A naive transliteration to a Schemey syntax (disregarding the higher linguistic benefits of Scheme) would be what I consider simpler and more aesthetically pleasing:

annosJson)))))))

One thing that's sad is that the C-ish syntax of Java (and, I'm guessing, JavaScript) happened because, IIRC, the people who developed Java nee Oak wanted a "safe C++" multimedia language for TV set-top boxes[*], and they wanted the syntax accessible to people who at the time were currently mostly using C and C++.

Actually, more accurate than "accessible to" would be "accepted by". Computer programmers tend to be crotchety and opinionated, with lots of religious adherences based on familiarity and narrow experience.

The thing is (this is all assertion, by the way), most all people doing JavaScript programming right now are mainstream "Web developers", who are little like the categories of people who were C and C++ programmers when Java/Oak was designed. C and C++ were used for systems programming, technical software development, shrinkwrap PC software, and embedded systems. The vast majority of people doing JavaScript now are more in the category of people who in 1990 would've been coding corporate MIS database forms and reports and such. Plus people who in 1990 would've been graphic designers.

So (and without going into the history of JavaScript itself), one way to look at JavaScript is that the less-technical people have dumbed-down the technologies that the high-technical people now must use.
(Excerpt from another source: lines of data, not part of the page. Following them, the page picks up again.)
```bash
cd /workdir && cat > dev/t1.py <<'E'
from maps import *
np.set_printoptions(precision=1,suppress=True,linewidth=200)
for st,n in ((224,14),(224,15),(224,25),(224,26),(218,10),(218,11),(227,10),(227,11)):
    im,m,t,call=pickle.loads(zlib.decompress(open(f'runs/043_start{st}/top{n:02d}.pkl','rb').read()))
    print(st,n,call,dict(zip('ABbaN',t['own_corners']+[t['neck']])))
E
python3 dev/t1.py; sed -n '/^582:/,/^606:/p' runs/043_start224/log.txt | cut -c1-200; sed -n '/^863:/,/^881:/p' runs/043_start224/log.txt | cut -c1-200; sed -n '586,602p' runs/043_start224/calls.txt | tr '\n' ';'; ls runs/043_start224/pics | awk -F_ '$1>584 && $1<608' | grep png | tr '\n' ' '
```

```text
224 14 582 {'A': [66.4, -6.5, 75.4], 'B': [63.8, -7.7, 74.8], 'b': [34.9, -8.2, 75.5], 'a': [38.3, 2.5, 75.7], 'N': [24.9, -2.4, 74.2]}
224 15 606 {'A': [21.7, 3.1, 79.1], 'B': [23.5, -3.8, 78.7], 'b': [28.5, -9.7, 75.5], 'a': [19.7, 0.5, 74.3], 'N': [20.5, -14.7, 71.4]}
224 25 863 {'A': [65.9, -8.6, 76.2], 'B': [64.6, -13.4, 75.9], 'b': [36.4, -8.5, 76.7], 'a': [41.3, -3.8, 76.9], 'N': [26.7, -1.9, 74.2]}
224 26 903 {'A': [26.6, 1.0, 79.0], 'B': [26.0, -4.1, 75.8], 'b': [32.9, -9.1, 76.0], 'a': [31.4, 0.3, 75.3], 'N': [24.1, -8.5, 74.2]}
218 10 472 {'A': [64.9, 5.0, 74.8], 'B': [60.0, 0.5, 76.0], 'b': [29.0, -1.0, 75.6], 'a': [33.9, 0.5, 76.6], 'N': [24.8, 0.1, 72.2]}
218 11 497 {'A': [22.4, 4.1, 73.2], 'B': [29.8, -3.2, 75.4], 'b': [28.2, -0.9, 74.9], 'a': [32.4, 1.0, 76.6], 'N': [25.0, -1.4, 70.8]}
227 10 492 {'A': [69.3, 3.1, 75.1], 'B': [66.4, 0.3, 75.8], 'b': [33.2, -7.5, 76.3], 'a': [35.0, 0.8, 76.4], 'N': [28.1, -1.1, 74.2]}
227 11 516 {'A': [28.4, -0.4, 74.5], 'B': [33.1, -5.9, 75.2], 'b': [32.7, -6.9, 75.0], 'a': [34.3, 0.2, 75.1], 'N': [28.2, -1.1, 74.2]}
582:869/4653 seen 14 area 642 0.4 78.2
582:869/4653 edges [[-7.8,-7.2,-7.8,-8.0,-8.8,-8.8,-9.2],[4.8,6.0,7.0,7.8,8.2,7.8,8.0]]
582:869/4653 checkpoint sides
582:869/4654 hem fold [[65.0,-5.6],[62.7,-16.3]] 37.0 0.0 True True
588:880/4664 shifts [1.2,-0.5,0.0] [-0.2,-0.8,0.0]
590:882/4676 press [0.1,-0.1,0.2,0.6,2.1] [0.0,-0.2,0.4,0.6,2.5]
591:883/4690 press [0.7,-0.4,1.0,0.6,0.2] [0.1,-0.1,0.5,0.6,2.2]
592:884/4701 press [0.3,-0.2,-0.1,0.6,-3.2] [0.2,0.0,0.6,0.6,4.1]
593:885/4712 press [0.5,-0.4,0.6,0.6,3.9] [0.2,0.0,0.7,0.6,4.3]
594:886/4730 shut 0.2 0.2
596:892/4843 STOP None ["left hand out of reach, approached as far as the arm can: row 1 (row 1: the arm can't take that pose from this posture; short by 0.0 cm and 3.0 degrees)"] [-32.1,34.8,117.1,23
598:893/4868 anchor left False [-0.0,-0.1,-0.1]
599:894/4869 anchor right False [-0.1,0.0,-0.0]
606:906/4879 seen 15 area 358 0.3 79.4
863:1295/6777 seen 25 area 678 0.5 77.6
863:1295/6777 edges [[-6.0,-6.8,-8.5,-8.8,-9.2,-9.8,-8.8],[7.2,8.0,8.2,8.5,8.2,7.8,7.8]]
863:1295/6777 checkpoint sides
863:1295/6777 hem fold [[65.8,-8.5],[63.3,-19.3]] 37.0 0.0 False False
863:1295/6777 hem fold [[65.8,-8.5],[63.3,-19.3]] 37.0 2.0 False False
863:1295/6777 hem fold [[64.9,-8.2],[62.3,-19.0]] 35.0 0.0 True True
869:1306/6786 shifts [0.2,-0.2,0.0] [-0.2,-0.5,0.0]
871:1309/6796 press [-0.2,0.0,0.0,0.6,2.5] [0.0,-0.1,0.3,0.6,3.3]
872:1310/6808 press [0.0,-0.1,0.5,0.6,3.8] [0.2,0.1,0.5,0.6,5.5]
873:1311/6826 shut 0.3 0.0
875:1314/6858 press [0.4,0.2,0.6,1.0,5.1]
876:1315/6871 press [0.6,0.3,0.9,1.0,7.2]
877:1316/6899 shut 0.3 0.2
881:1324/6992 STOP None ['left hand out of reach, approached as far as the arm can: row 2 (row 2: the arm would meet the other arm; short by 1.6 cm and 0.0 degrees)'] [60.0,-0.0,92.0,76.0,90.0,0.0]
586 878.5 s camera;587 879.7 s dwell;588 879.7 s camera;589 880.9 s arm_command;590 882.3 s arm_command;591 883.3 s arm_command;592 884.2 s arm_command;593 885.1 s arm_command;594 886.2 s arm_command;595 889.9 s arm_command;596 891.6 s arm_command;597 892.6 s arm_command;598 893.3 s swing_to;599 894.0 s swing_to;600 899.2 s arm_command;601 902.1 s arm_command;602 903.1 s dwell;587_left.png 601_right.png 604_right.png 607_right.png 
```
Another way to look at it is that some crusty old techies proactively avenged themselves by sticking the modern Web programmer with syntactic artifacts of a 1970's portable macro assembly language. :)

[*] This is how I recall Oak being presented to me in '94 or '95, before it was called Java and before it targeted the Web/Internet. I was not under NDA, and this part of the history of Java is all public knowledge now.